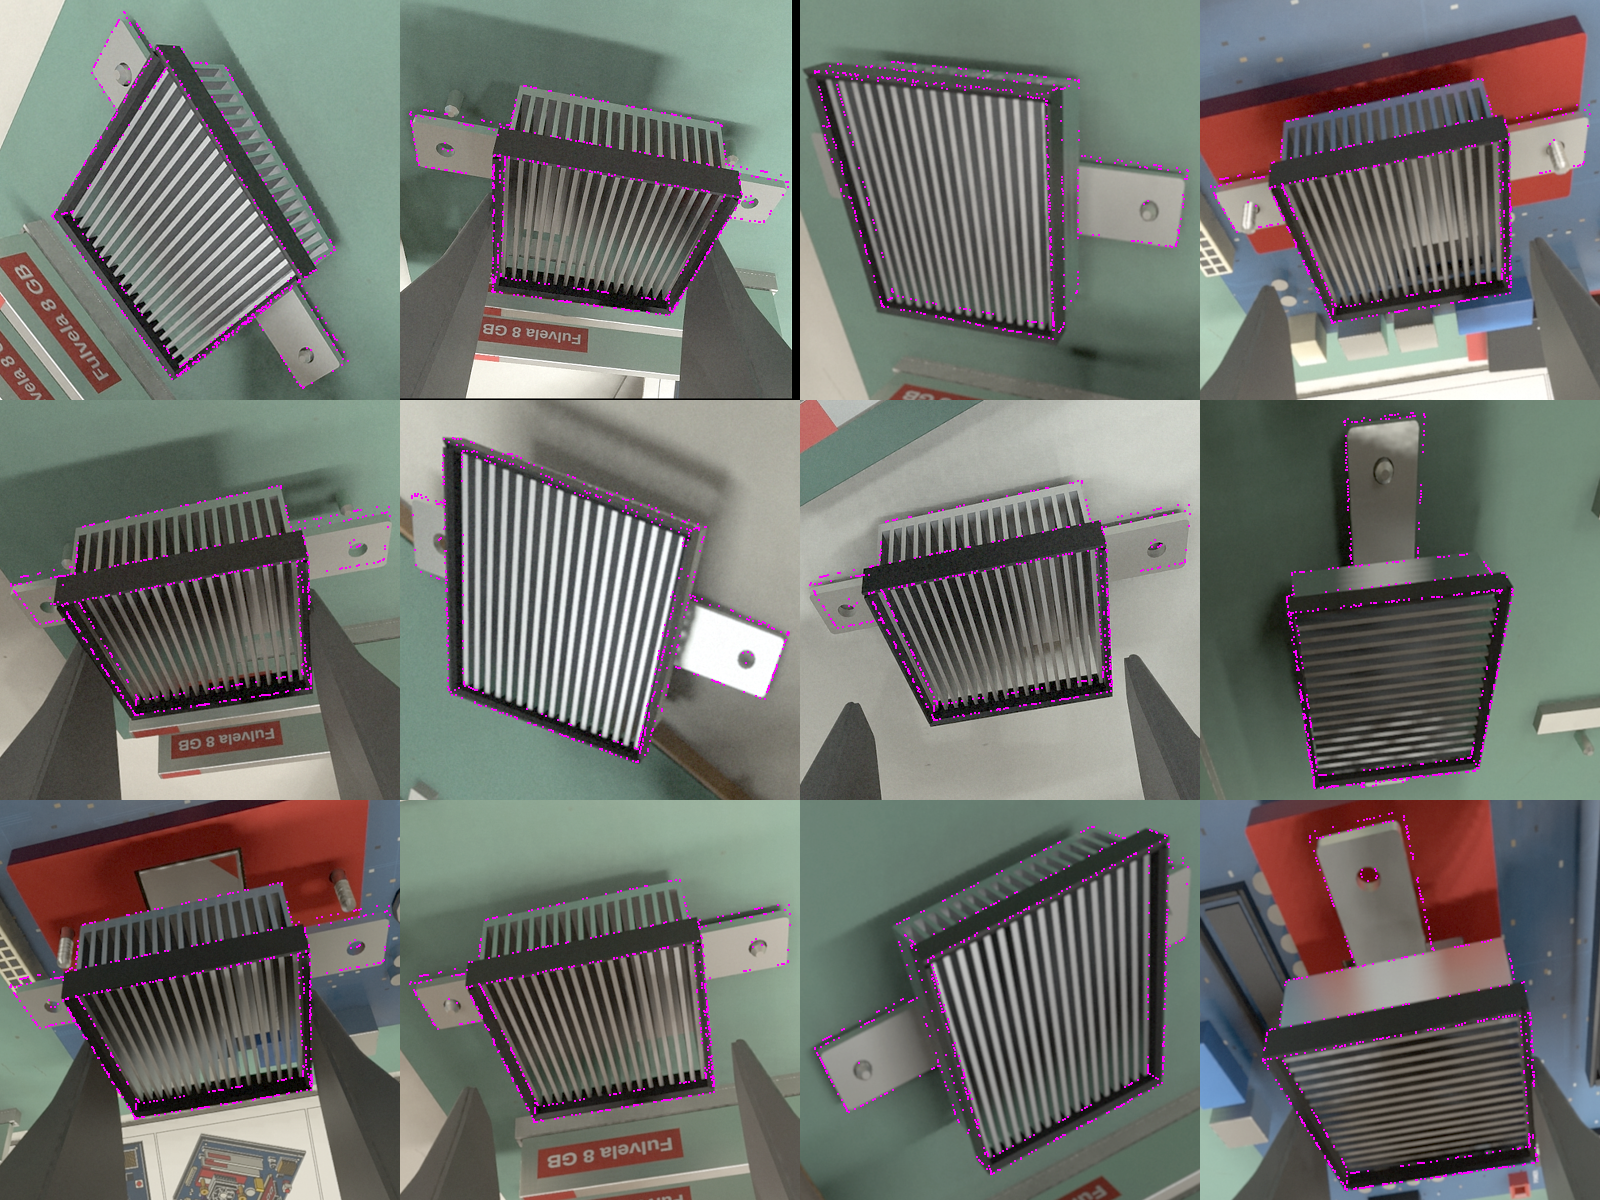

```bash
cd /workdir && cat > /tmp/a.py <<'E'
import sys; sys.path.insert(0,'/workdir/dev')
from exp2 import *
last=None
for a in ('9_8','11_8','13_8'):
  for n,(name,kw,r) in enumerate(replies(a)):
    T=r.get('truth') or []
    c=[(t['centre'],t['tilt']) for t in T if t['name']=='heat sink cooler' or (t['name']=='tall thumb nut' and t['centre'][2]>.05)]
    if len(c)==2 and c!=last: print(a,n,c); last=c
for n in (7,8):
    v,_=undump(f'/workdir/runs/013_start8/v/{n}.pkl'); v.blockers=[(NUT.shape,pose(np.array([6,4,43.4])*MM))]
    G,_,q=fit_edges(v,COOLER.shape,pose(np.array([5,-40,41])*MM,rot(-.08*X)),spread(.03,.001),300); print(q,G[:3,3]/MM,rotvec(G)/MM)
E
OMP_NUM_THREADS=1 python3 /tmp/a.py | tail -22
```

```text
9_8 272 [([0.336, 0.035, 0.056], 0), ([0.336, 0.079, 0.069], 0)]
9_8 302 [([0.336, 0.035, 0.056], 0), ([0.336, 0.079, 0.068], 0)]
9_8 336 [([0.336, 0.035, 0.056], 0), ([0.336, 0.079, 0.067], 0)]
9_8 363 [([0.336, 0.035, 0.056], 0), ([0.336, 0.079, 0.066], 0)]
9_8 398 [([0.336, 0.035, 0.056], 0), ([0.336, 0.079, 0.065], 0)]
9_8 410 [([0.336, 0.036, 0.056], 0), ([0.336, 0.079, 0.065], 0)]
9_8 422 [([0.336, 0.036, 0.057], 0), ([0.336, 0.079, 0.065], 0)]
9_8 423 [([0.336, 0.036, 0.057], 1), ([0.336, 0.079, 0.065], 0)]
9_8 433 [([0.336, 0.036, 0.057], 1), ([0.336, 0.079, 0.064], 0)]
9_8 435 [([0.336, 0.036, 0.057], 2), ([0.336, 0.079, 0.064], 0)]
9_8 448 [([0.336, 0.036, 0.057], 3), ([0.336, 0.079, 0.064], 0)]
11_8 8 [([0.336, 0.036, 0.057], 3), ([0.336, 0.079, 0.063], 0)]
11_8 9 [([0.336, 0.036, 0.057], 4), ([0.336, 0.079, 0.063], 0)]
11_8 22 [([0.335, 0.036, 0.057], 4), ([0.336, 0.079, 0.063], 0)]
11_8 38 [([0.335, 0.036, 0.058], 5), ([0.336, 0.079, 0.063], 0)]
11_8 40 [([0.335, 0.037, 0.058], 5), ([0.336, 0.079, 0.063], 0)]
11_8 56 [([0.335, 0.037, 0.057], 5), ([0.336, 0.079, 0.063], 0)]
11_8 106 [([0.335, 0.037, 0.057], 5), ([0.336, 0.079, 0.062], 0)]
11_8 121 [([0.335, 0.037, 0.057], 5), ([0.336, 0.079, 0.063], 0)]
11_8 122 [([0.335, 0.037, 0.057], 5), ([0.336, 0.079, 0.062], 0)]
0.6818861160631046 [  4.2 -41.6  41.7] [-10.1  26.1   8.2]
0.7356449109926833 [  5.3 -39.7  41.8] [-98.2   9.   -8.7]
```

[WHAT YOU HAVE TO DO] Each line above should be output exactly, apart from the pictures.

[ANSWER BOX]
```bash
cd /workdir && cat > /tmp/a.py <<'E'
import sys; sys.path.insert(0,'/workdir/dev')
from exp2 import *
last=None
for a in ('9_8','11_8','13_8'):
  for n,(name,kw,r) in enumerate(replies(a)):
    T=r.get('truth') or []
    c=[(t['centre'],t['tilt']) for t in T if t['name']=='heat sink cooler' or (t['name']=='tall thumb nut' and t['centre'][2]>.05)]
    if len(c)==2 and c!=last: print(a,n,c); last=c
for n in (7,8):
    v,_=undump(f'/workdir/runs/013_start8/v/{n}.pkl'); v.blockers=[(NUT.shape,pose(np.array([6,4,43.4])*MM))]
    G,_,q=fit_edges(v,COOLER.shape,pose(np.array([5,-40,41])*MM,rot(-.08*X)),spread(.03,.001),300); print(q,G[:3,3]/MM,rotvec(G)/MM)
E
OMP_NUM_THREADS=1 python3 /tmp/a.py | tail -22
```

```text
9_8 272 [([0.336, 0.035, 0.056], 0), ([0.336, 0.079, 0.069], 0)]
9_8 302 [([0.336, 0.035, 0.056], 0), ([0.336, 0.079, 0.068], 0)]
9_8 336 [([0.336, 0.035, 0.056], 0), ([0.336, 0.079, 0.067], 0)]
9_8 363 [([0.336, 0.035, 0.056], 0), ([0.336, 0.079, 0.066], 0)]
9_8 398 [([0.336, 0.035, 0.056], 0), ([0.336, 0.079, 0.065], 0)]
9_8 410 [([0.336, 0.036, 0.056], 0), ([0.336, 0.079, 0.065], 0)]
9_8 422 [([0.336, 0.036, 0.057], 0), ([0.336, 0.079, 0.065], 0)]
9_8 423 [([0.336, 0.036, 0.057], 1), ([0.336, 0.079, 0.065], 0)]
9_8 433 [([0.336, 0.036, 0.057], 1), ([0.336, 0.079, 0.064], 0)]
9_8 435 [([0.336, 0.036, 0.057], 2), ([0.336, 0.079, 0.064], 0)]
9_8 448 [([0.336, 0.036, 0.057], 3), ([0.336, 0.079, 0.064], 0)]
11_8 8 [([0.336, 0.036, 0.057], 3), ([0.336, 0.079, 0.063], 0)]
11_8 9 [([0.336, 0.036, 0.057], 4), ([0.336, 0.079, 0.063], 0)]
11_8 22 [([0.335, 0.036, 0.057], 4), ([0.336, 0.079, 0.063], 0)]
11_8 38 [([0.335, 0.036, 0.058], 5), ([0.336, 0.079, 0.063], 0)]
11_8 40 [([0.335, 0.037, 0.058], 5), ([0.336, 0.079, 0.063], 0)]
11_8 56 [([0.335, 0.037, 0.057], 5), ([0.336, 0.079, 0.063], 0)]
11_8 106 [([0.335, 0.037, 0.057], 5), ([0.336, 0.079, 0.062], 0)]
11_8 121 [([0.335, 0.037, 0.057], 5), ([0.336, 0.079, 0.063], 0)]
11_8 122 [([0.335, 0.037, 0.057], 5), ([0.336, 0.079, 0.062], 0)]
0.6818861160631046 [  4.2 -41.6  41.7] [-10.1  26.1   8.2]
0.7356449109926833 [  5.3 -39.7  41.8] [-98.2   9.   -8.7]
```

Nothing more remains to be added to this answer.